|ZHU, CHUNWU - Chinese Academy Of Sciences|
|ZHU, JIANGUO - Chinese Academy Of Sciences|
|CAO, JING - Jiangsu Academy Agricultural Sciences|
|JIANG, QIAN - Chinese Academy Of Sciences|
|LIU, GANG - Chinese Academy Of Agricultural Sciences|
Submitted to: Journal of Experimental Botany
Publication Type: Peer Reviewed Journal
Publication Acceptance Date: 9/1/2014
Publication Date: 11/1/2014
Citation: Zhu, C., Zhu, J., Cao, J., Jiang, Q., Liu, G., Ziska, L.H. 2014. Biochemical and molecular characteristics of leaf photosynthesis and relative seed yield of two contrasting rice cultivars in response to elevated [CO2]. Journal of Experimental Botany. 65:6049-6056.
Interpretive Summary: In addition to being a greenhouse gas, carbon dioxide (CO2) is also a resource necessary for plant growth. Consequently, its increase in the atmosphere can result in potentially greater yield among crop plants. However, different varieties of the same crop can result in different yield responses when grown at future elevated CO2 levels, and the basis for these different responses is poorly understood. Understanding why some varieties can convert more CO2 into additional seed yield may be a strategy to both adapt crop lines to yield more and to reduce the accumulation of CO2 in the atmosphere. To that end, we examined two rice varieties, S63 and W14, which differed consistently in their enhancement of seed yield when grown at elevated carbon dioxide in multiple field trials.

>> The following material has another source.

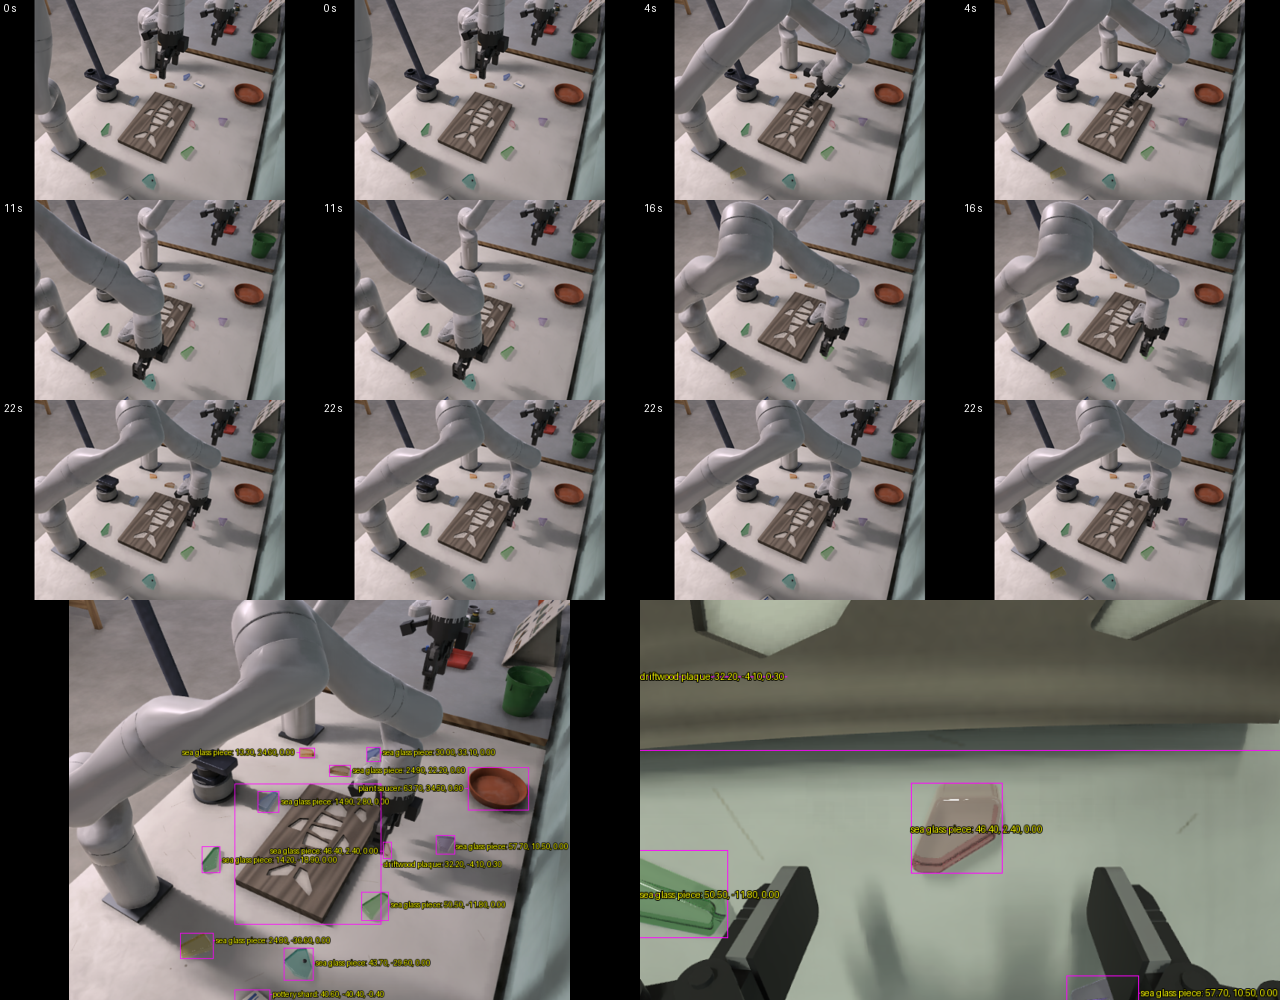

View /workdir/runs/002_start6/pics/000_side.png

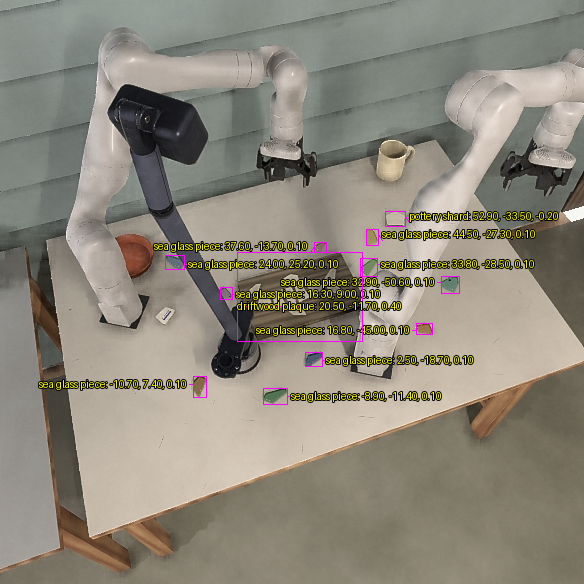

We examined various photosynthetic characteristics, including genetics, biochemistry, and rate during grain filling. Overall data from the study indicated that for the S63 variety, photosynthetic capacity was enhanced consistently with more carbon dioxide, possibly because of genetic differences in how that additional CO2 was partitioned between reproduction (seed) and vegetative (leaves) structures. This information may be of use for agronomists, rice breeders, farmers and policy makers interested in the links between climate change and food security.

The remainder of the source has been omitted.